L’émancipation de la femme (Daubié)/01/Notre programme

NOTRE PROGRAMME.


À une époque où tout est confondu, notre belle langue française devait se vautrer, elle aussi, dans la fange de nos mœurs et y perdre ses principes les plus élémentaires. Puisque les mots mêmes ont besoin d’être réhabilités, commençons par dire que nous donnerons exclusivement au mot émancipation son sens grammatical d’égalité pour tous et pour toutes.

S’il ne nous a pas encore été permis d’apprendre la langue des maîtres dans nos savantes écoles, nous pouvons du moins, en restituant aux mots leur sens primitif, nous donner le mérite plus modeste de dire avec Martine :

Mon Dieu ! Je n’avons pas étugué comme vous,
Et je parlons tout droit comme on parle cheux nous.

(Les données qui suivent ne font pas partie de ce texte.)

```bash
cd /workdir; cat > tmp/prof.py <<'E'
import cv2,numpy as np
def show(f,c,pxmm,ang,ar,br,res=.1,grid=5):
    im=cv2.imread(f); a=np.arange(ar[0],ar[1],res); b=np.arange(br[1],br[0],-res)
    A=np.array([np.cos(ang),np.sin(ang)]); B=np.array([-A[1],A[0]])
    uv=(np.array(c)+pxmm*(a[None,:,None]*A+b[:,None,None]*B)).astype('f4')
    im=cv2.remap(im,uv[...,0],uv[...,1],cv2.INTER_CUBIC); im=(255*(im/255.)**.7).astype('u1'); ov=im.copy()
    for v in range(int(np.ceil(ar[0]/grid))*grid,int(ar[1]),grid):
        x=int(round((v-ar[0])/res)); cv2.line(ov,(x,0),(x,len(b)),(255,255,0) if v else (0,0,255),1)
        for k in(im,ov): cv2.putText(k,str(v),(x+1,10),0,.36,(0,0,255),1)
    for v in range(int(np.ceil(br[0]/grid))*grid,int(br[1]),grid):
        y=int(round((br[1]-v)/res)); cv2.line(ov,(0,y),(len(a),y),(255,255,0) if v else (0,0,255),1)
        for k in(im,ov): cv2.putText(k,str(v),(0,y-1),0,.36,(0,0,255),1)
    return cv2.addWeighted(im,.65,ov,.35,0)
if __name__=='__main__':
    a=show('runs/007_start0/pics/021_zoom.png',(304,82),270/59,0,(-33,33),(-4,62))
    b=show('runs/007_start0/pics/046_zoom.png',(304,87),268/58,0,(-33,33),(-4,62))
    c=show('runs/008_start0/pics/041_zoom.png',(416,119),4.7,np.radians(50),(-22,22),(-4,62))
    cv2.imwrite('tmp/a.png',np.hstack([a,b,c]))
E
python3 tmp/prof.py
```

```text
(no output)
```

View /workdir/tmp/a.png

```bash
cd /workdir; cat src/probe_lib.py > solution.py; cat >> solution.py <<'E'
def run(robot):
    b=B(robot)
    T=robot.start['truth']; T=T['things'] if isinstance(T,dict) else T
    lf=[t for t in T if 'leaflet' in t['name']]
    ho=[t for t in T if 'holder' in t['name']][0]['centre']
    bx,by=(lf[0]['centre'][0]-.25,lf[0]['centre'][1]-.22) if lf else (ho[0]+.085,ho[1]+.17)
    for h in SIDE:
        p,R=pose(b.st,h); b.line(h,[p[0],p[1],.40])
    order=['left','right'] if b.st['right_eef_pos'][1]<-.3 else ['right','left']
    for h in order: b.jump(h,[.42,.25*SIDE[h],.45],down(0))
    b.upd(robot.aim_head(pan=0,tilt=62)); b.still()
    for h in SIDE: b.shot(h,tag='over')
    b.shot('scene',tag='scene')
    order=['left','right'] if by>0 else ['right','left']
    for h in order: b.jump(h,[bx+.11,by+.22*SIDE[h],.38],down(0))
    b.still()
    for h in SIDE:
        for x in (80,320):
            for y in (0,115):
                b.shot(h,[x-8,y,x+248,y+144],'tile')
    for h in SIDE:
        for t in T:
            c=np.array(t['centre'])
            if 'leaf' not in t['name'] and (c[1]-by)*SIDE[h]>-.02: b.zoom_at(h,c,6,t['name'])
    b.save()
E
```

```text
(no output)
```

Ajoutons toutefois que l’émancipation politique semble inséparable de l’émancipation civile dans toute démocratie.

Je traiterai donc simultanément des réformes à poursuivre et des progrès à obtenir dans ces deux ordres d’idées.

Je pense pouvoir dans cette publication, limitée à dix livraisons, exposer quelques vues pratiques aux personnes de bonne volonté, qui y trouveront une assez ample matière à la réflexion et à l’action.

Quant aux hommes qui, jusqu’à présent, nous ont opprimées plutôt par corruption de volonté que par défaut d’entendement, je n’ai pas la prétention de les convertir, si les faits ne parlent pas encore assez haut pour eux. À ce sujet, il faut se le demander avec une tristesse amère : le peuple, assez imbu de fausses doctrines et assez irréfléchi dans le désordre pour avoir pu maintenir pendant près d’un siècle l’anarchie légale dans la famille, pendant plus de vingt ans le despotisme légal dans le suffrage universel, sans sembler s’apercevoir seulement de l’endroit où le bât blesse, ce peuple-là, disons-nous, est-il propre à se réformer, à se régénérer, et, par conséquent, à se gouverner ? A-t-il assez le sentiment du juste et de l’honnête pour mériter d’inaugurer le règne durable de la liberté ? L’avenir répondra.

En attendant, que nos hommes d’État l’apprennent enfin : ceux d’entre eux qui pactiseront avec le vice ; ceux mêmes qui tergiverseront avant de mettre à l’ordre du jour les réformes radicales qui doivent racheter l’honneur de la France en réveillant son sens moral ; ceux qui négligeront les mesures propres à fonder le droit civil et physiques sur la forte assise du droit naturel, ces hommes-là, se faisant, pour ainsi dire, les endosseurs des désordres politiques et moraux tolérés ou voulus par la loi et l’administration, hériteront à leur tour du faix de mépris qui accable à si juste titre tout pouvoir regardé comme l’incarnation du mal.